How many times have you witnessed or participated in a power struggle over food at the Thanksgiving table or any special family gathering?
The answer, most likely, is a resounding "more than once."
Stress is high for parents with either packing and travel or cooking and cleaning. But it’s also high for children who are suddenly thrown out of their routine.
According to Stephanie O’Leary, Psy.D of Mount Kisco-based Westchester Psychological Services, recognizing that the holidays may not be completely positive is the foundation of avoiding conflict and disappointment. Creating realistic expectations, instead, allows you to plan ahead, shift your perspective, and manage your own feelings and reactions to your child's experiences.

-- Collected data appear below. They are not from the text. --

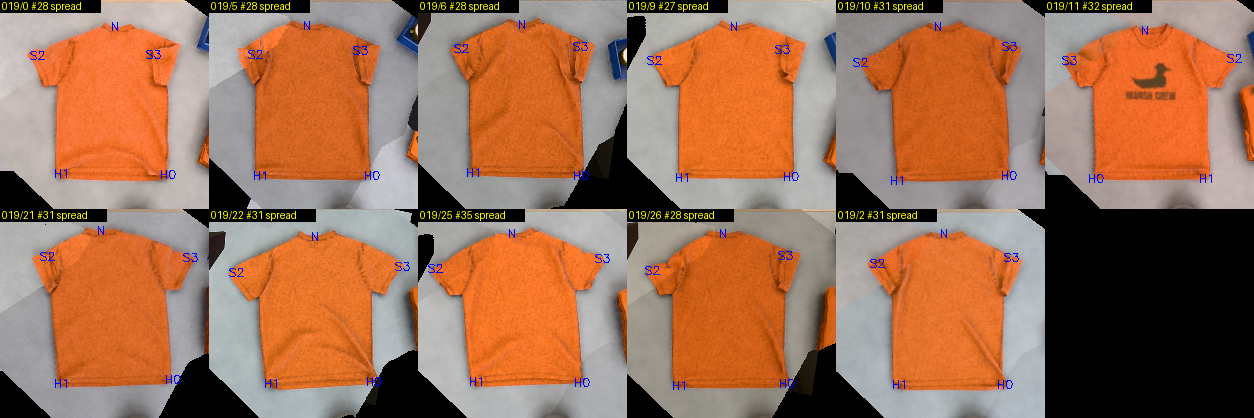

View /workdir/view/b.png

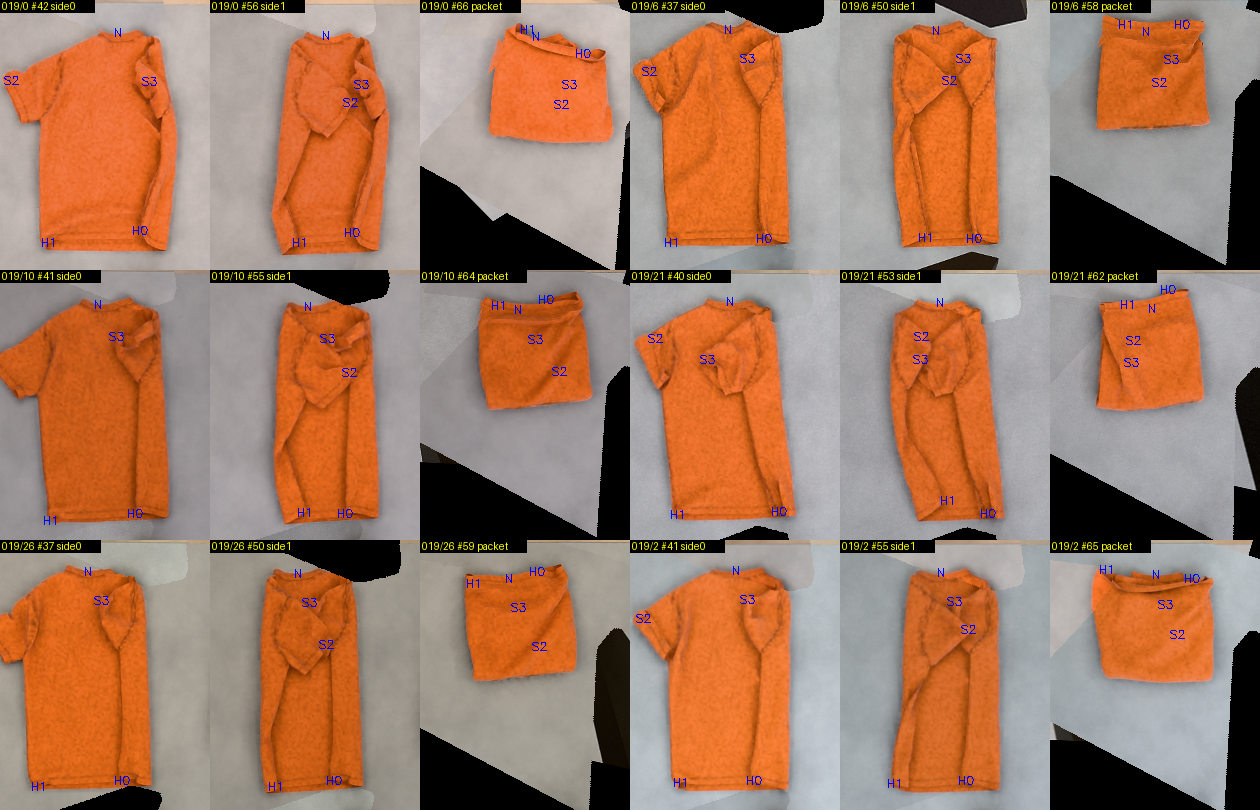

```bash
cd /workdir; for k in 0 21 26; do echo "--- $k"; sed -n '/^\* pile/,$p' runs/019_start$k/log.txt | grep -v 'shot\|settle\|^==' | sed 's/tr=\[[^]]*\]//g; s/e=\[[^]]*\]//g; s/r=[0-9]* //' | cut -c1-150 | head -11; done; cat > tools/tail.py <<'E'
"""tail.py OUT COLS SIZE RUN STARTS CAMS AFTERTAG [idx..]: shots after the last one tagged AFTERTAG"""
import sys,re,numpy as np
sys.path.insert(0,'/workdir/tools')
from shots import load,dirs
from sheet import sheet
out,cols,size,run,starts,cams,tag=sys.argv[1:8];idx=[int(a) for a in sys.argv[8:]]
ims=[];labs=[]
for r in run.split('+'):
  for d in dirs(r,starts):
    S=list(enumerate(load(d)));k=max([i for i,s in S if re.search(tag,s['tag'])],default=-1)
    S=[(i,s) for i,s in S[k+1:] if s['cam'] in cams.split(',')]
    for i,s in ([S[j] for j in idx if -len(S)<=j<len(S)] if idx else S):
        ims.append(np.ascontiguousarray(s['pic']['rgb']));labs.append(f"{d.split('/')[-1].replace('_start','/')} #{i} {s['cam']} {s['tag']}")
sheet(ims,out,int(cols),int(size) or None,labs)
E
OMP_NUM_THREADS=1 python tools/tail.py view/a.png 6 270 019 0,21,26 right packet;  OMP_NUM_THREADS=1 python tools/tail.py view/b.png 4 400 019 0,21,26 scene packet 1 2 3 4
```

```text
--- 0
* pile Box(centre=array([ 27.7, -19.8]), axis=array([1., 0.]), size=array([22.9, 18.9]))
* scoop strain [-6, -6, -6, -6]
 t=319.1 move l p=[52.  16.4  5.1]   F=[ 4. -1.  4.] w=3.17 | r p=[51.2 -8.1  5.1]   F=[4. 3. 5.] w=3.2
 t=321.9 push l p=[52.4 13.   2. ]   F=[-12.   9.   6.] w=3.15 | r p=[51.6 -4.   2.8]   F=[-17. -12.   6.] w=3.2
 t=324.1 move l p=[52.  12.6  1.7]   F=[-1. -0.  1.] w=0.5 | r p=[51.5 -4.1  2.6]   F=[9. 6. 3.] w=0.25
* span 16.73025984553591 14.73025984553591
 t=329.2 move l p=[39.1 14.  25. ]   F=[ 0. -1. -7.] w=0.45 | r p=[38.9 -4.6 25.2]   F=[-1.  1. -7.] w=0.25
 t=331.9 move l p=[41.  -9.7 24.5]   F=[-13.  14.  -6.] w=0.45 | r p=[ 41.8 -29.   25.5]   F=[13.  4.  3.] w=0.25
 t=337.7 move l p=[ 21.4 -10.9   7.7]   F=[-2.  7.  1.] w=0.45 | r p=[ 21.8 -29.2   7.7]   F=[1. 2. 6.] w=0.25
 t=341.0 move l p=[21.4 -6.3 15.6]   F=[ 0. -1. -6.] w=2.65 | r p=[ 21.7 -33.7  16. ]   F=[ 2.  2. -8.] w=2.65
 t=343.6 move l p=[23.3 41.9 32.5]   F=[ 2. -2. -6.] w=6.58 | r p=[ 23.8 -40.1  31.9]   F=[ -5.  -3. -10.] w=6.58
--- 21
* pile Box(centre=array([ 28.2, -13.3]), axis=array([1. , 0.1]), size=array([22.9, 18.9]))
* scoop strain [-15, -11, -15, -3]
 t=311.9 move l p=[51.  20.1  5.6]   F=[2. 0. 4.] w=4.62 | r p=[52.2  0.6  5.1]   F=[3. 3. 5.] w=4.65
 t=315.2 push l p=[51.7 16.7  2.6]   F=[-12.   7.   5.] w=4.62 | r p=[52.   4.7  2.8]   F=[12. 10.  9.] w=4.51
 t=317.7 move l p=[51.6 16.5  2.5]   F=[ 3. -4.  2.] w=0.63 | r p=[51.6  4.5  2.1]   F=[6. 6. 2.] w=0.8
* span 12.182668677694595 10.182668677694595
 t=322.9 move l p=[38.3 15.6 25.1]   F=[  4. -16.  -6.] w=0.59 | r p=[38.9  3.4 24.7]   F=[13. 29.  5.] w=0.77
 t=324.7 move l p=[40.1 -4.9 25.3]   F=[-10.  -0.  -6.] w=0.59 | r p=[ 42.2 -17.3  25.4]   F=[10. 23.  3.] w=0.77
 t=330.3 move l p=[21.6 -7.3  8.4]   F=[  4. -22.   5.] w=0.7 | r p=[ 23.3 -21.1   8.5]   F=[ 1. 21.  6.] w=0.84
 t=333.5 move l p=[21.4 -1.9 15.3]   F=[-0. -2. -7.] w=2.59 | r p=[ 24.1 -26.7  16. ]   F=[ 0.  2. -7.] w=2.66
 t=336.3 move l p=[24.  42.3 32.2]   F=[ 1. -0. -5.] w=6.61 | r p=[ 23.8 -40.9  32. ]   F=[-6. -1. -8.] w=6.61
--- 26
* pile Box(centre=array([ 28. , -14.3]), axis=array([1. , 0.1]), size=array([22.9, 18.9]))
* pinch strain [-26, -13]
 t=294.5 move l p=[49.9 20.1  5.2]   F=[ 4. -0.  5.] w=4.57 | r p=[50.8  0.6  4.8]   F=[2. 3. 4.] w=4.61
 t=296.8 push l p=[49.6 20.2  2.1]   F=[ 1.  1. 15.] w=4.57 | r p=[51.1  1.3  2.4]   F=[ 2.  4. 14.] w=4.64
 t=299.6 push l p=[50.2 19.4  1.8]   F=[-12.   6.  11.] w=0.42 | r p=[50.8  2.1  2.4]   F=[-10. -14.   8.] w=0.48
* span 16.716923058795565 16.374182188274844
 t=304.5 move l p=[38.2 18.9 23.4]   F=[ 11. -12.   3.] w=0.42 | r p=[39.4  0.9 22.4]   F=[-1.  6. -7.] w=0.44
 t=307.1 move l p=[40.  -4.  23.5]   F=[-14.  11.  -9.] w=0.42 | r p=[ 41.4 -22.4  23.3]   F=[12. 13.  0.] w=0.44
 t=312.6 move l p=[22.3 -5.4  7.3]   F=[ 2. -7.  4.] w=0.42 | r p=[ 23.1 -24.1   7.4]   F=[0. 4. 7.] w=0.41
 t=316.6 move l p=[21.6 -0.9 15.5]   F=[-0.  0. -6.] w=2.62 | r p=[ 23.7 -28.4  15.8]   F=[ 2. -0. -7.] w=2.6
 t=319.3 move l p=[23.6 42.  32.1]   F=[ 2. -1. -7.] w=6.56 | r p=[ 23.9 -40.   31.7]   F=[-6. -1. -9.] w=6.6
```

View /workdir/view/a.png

The Orange County resident and author of Parenting in the Real World (published in 2016) urges parents not to get upset if their child won’t greet Aunt Edna with open arms.
“If you pause to think ahead and recognize that your child is sensitive and may take time to warm up to family members, you'll be better able to navigate the scenario without becoming emotional or overreacting,” said Dr. O’Leary.
Likewise, a family gathering may not be the time to force little Johnny to eat all his, say, carrots, which you know he hates.
“It’s not realistic,” said Dr. O’Leary. “Acknowledging that will allow you to handle Thanksgiving dinner without unnecessary power-struggles between you and your child.”
And when it comes to getting teenagers to disengage from that new appendage they’ve grown? She advises setting limits on screen time.
“Making a group effort to unplug over the holidays is a great strategy,” said Dr. O’Leary.
“If you're traveling, create a fun playlist or get an audio book that the family can enjoy together.”
In practice since 2008 (and in Mount Kisco since 2009), Dr. O’Leary, the mother of two, called the response to Parenting in the Real World overwhelmingly positive. .
She's in fact, working on two new book ideas: one for expectant parents and the other focusing on helping parents tap into their instincts and build confidence with regard to parenting choices and expectations.
The busy mom finds time to write – including a parenting blog www.StephanieOLeary.com – by carefully planning ahead. She admitted to dictating many sections of her book while commuting to and from her office.
Mommy guilt does not stop her.
“We absolutely spend too much time beating ourselves up as parents,” said Dr. O’Leary, “which leads to guilt and negativity.
“The fact is, parents are not perfect. And that’s OK!”